Y por un breve instante, el mundo pareció suspendido entre todo lo que había sido… y todo lo que estaba por suceder.
La mirada del Rey descendió — serena, letal — hacia Whitaker.
— Me parece, Lord Whitaker... — dijo el monarca, su voz sonando casi tranquila — ... que esta noche es, en efecto, una noche de verdades.
Se hizo un nuevo silencio.
— Lord Sinclair. ¿Hay algo que deseáis decirme?

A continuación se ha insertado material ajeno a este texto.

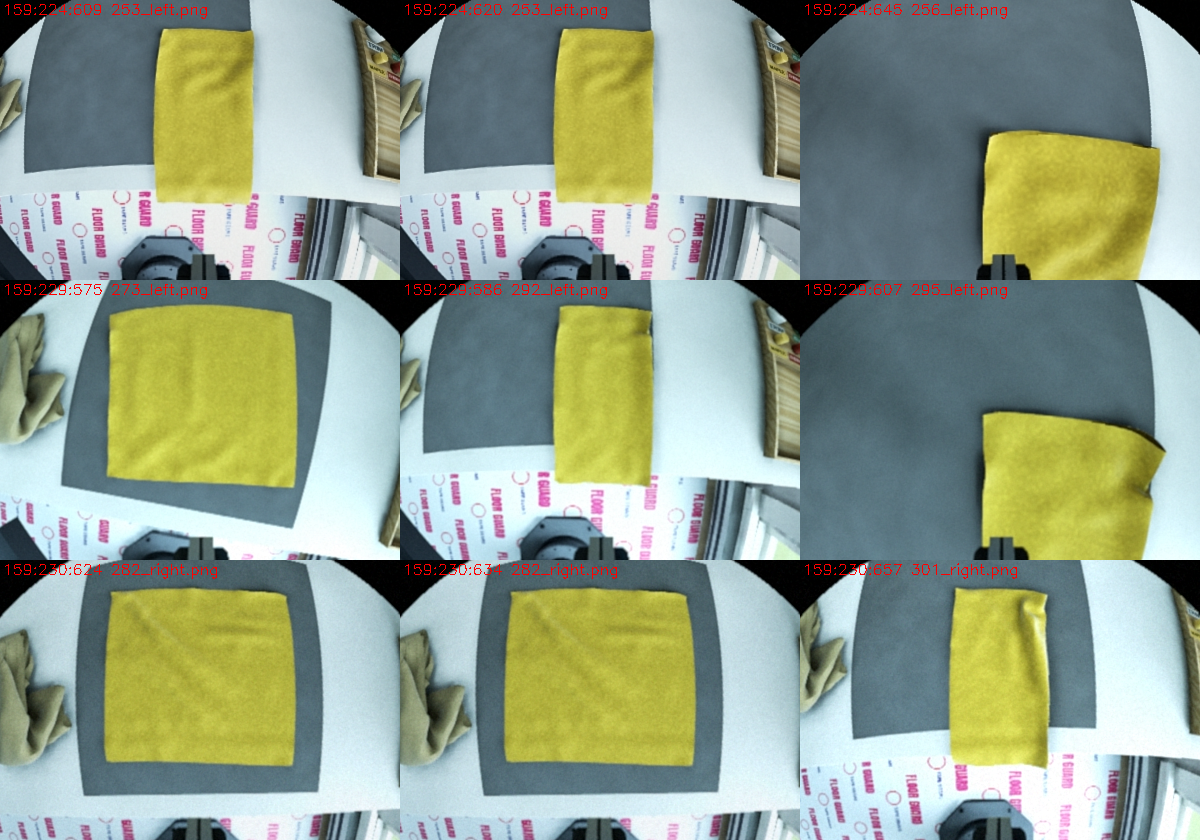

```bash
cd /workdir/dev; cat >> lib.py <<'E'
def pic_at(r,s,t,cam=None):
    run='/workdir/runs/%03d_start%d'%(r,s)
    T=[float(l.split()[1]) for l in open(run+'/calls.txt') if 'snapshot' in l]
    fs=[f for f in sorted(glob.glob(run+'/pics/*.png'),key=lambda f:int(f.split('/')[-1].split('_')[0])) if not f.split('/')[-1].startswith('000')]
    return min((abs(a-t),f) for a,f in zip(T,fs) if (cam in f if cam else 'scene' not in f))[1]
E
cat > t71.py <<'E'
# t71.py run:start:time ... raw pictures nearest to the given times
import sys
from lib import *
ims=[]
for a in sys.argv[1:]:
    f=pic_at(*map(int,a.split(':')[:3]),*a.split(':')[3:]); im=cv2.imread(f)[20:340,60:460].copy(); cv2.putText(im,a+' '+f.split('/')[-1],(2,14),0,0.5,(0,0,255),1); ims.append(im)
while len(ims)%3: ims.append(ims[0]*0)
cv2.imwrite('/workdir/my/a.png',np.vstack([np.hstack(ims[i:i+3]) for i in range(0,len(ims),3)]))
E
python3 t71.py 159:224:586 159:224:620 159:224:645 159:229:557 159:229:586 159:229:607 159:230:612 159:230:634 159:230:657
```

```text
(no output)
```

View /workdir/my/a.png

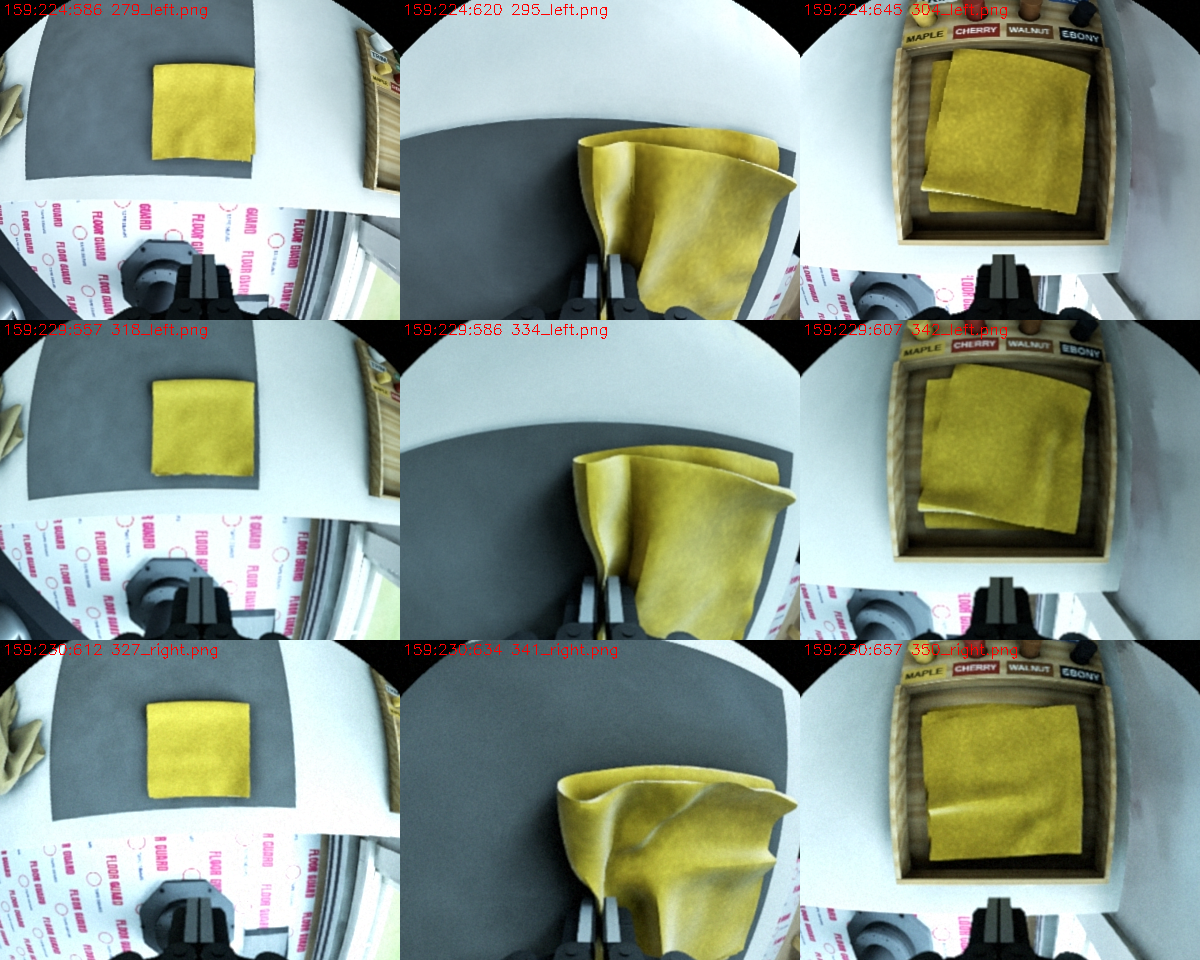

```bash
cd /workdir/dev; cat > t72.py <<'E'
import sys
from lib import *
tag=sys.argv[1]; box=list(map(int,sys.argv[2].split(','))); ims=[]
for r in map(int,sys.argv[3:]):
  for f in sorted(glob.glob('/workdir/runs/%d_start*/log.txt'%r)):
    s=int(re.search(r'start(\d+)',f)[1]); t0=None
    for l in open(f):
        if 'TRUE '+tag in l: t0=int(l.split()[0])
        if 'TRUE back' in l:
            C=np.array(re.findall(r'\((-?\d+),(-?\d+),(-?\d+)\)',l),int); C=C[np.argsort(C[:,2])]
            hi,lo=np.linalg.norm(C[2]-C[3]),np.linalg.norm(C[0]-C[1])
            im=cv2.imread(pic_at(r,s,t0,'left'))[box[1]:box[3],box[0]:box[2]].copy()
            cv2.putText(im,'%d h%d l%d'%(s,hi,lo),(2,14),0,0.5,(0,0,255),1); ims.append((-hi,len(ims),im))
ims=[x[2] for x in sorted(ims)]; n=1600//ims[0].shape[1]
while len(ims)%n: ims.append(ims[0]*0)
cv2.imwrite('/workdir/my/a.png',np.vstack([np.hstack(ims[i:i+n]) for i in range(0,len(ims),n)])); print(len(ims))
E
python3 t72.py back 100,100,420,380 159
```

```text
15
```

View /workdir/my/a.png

Un profundo silencio se abatió sobre la sala.
Gabriel lanzó una mirada breve a Lilian y luego avanzó.
— En efecto, Majestad — respondió, con una leve reverencia.
Whitaker cruzó los brazos, una sonrisa fría y desdeñosa formándose en sus labios.
— Estoy ansioso por escuchar la explicación que tendrá para su conducta de los últimos meses.
Gabriel no lo miró. Mantuvo su atención en el Rey.
— Mi conducta, Majestad, fue necesaria.
El murmullo en el salón se intensificó. La atención de todos convergió hacia el centro.
— Entonces, esclarecednos.
Gabriel hizo una señal a un criado, que rápidamente le entregó un sobre sellado. Con pasos decididos, se acercó al monarca y le ofreció los documentos.
— Aquí tenéis el verdadero rostro de Lord Whitaker.
Whitaker permaneció impasible, pero un destello de alerta cruzó su mirada.
El Rey rompió el sello y desplegó los papeles, examinándolos en silencio. Su expresión, antes neutra, se volvió sombría a medida que leía. Cuando finalmente alzó la mirada, su voz sonó como una sentencia:
— Lord Whitaker, debo preguntaros si deseáis responder a las acusaciones que aquí se presentan.
Una tensión visible recorrió el cuerpo de Whitaker.
— ¿Acusaciones? — Su voz seguía calma, pero con una rigidez helada.
El Rey colocó los documentos sobre la mesa a su lado.
— Deudas acumuladas, fraude, extorsión… y lo más grave: trata de personas y suministro de información estratégica sobre rutas comerciales británicas. Traición a la Corona.
El salón explotó en murmullos de incredulidad y escándalo.
Whitaker mantuvo la máscara de calma, pero retrocedió un paso, sus ojos buscando una salida.
— Majestad, estas acusaciones son absurdas. Invenciones de un hombre que solo desea arrebatarme lo que es mío. — Hizo un gesto hacia los presentes. — Lord Sinclair me envidia. Envidia mi posición, mi compromiso con Lady Lilian. No hay una sola prueba real en esos documentos.